Response to Reviewers

11/2/2020

Dear Dr. Crivelleri:

Re: PONE-D-19-35790 entitled “Genetic relatedness of serial rectal isolates of Acinetobacter baumannii in an adult intensive care unit of a tertiary hospital in Kuwait”

Thank you for forwarding the reviewers’ comments and your comments. My responses are as below.

ACADEMIC EDITOR:

• Dear Authors, I was in doubt for my decision, because there are many criticisms to correct.

• There are conflicts between the reviews, actually I think the reviewers are expressing the same concepts; the weak statistical method doesn't permit this manuscript to be accepted as it is. It needs a very accurate revision to be published.

• Please shorten introduction, materials and methods. Answer to all the criticism moved by the reviewers in order to make the manuscript ready for publication.

Thank you for your decision to invite a revised manuscript in spite of many comments from the reviewers. We have made extraordinary efforts to answer the comments including shortening the Introduction and Materials & Methods.

Reviewer #1:

The manuscript describes the molecular typing analysis of Acinetobacter baumannii isolates from a Kuwaitian hospital.

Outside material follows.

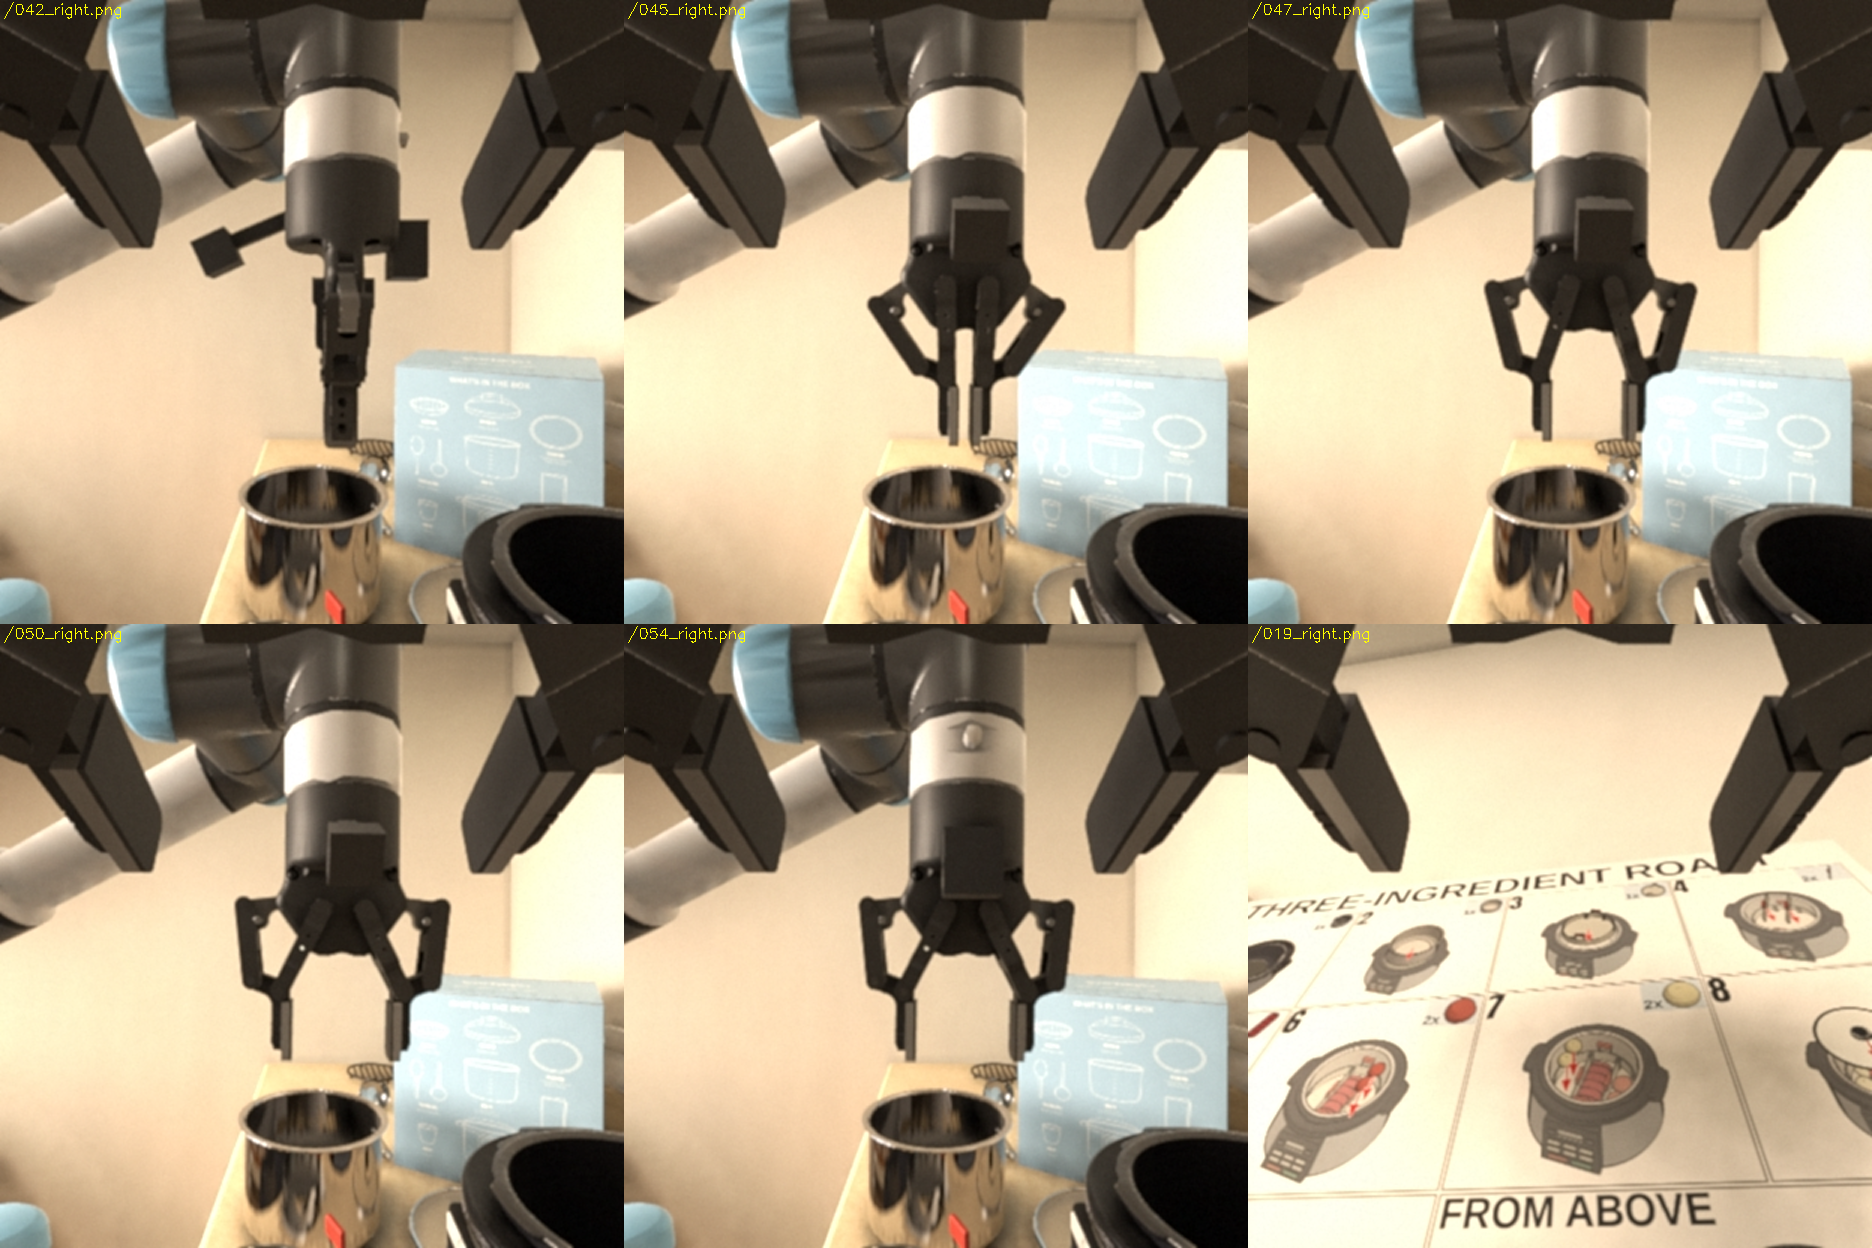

It is well written in most parts and could be interesting for the readers of PLOS One. However, due to undeniable weaknesses in methodological procedures and data interpretation, it cannot be accepted for publication in its current form.

Major comments:

- the introduction is overlong and should be shortened. This can be easily done by a less detailed explanation of the different typing methods.

Introduction is much shortened now (L39-L74).

- the material and methods part is overlong and could easily be shortened by using citations (e.g. description of MLST).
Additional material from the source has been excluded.